Néstor de Buen
El horroroso crimen de Ayotzinapa es sorprendente y muy preocupante, porque sin la menor duda refleja el modo de ser de parte de nuestra población que creíamos razonablemente civilizada y que, por lo visto, conserva las peores tradiciones de nuestros antepasados, con total indiferencia frente a la vida ajena y una absoluta insensibilidad.

Por supuesto que se habla de la entrega de los estudiantes a los denominadosGuerreros Unidos, aparentemente con intervención de la policía de Iguala al parecer a su servicio.

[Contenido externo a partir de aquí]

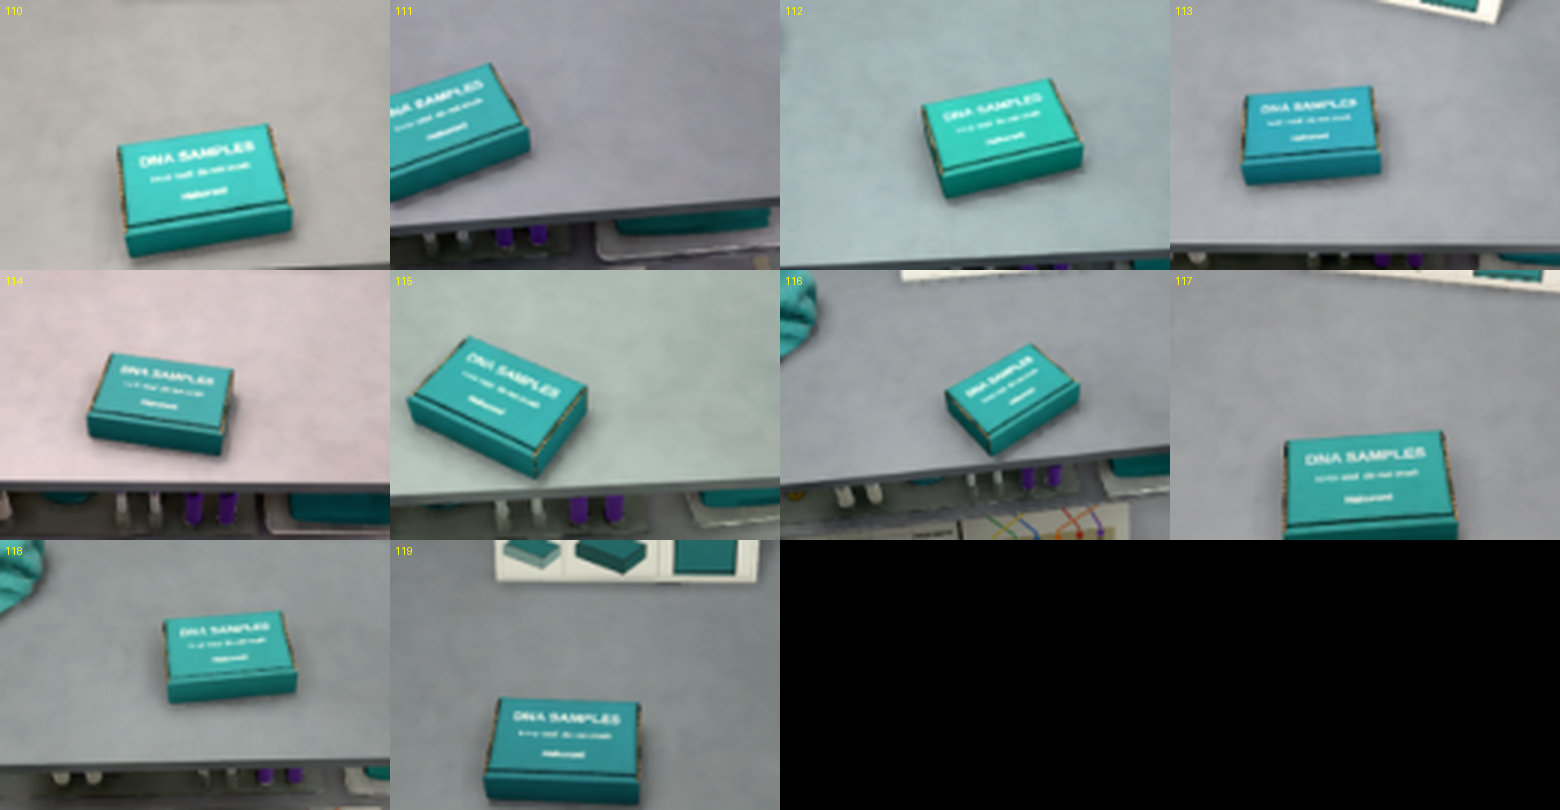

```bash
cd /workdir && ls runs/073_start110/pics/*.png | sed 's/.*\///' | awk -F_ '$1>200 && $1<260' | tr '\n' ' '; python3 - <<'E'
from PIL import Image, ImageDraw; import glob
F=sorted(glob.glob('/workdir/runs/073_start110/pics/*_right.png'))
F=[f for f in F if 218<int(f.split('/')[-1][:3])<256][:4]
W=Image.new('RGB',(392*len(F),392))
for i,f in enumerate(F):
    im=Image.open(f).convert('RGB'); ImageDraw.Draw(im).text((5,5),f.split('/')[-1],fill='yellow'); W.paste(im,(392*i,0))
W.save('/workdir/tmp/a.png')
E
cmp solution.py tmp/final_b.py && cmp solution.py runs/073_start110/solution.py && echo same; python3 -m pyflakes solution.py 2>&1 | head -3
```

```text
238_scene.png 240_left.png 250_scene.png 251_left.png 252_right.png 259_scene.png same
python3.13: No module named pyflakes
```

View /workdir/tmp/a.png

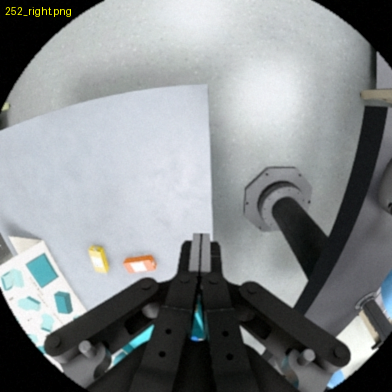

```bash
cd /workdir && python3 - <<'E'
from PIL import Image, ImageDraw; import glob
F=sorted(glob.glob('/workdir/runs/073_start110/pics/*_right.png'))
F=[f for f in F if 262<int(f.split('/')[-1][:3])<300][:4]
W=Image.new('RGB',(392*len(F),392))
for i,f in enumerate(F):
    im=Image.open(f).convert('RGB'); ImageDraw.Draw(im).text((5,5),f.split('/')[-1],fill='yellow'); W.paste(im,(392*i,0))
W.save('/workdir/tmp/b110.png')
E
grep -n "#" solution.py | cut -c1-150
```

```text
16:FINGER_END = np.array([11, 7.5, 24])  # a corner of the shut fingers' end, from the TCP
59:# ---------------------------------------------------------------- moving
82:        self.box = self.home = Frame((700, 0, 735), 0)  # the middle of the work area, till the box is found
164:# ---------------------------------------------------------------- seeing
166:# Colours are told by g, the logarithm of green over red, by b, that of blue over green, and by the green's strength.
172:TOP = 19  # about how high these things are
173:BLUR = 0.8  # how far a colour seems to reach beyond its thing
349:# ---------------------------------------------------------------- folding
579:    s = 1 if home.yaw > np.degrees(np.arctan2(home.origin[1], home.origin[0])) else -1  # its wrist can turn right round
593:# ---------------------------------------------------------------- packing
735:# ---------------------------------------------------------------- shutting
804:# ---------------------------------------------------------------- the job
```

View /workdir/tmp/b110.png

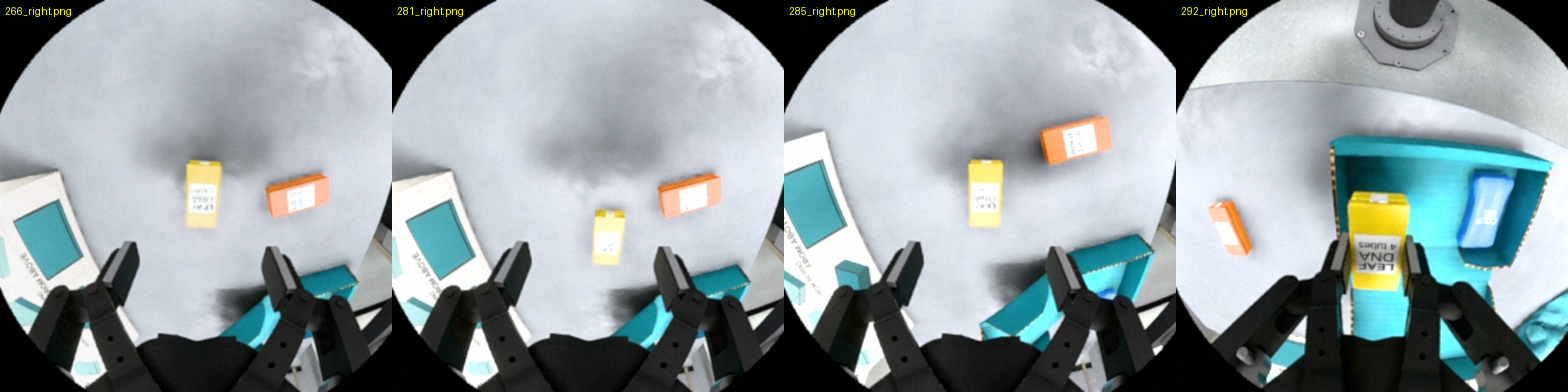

Me falta imaginación para presumir cómo fue el asesinato que supongo colectivo, bajo condiciones que hicieron imposible alguna resistencia de los normalistas. Tiene que haber sido un acto escalofriante con un público cómplice que con toda seguridad formaba parte de la población de Iguala, lo que tendría que facilitar las averiguaciones. Pero, además, cabe suponer que dada la edad de las víctimas, sus propios familiares habrán tenido la oportunidad de presenciar los hechos, aunque esto violenta la imaginación porque lógicamente, de haber sido así, no habrían adoptado una posición pasiva, salvo que hayan estado sujetos a amenazas suficientemente expresivas.
La segunda parte de los hechos: la incineración, el meter los restos en bolsas y arrojarlos al río tampoco puede imaginarse que hayan sido actos a escondidas.
Me cuesta trabajo aceptar la intervención culposa del alcalde de Iguala y de su mujer, aunque todo indica que así fue.
Detrás de todo el escenario está presente, sin la menor duda, el hecho de que tales actos habrán requerido la oportuna provisión de armamento y municiones a los asesinos que, lo más factible, forman parte de la población cercana. Ahí se hace evidente la eficacia del contrabando internacional, sin perjuicio de que la vía para lograr el armamento haya sido simplemente la complicidad de las policías, lo que con toda seguridad ocurrió.
Lo que es claro, como resumen, es que en este momento vive México una situación intolerable en la que juegan la indiferencia de los evidentes testigos, la absoluta falta de moral de las autoridades, particularmente policías y funcionarios públicos, la dolorosa ineficacia de los organismos superiores encargados de la seguridad y en particular de la fiscalización de las conductas delictivas.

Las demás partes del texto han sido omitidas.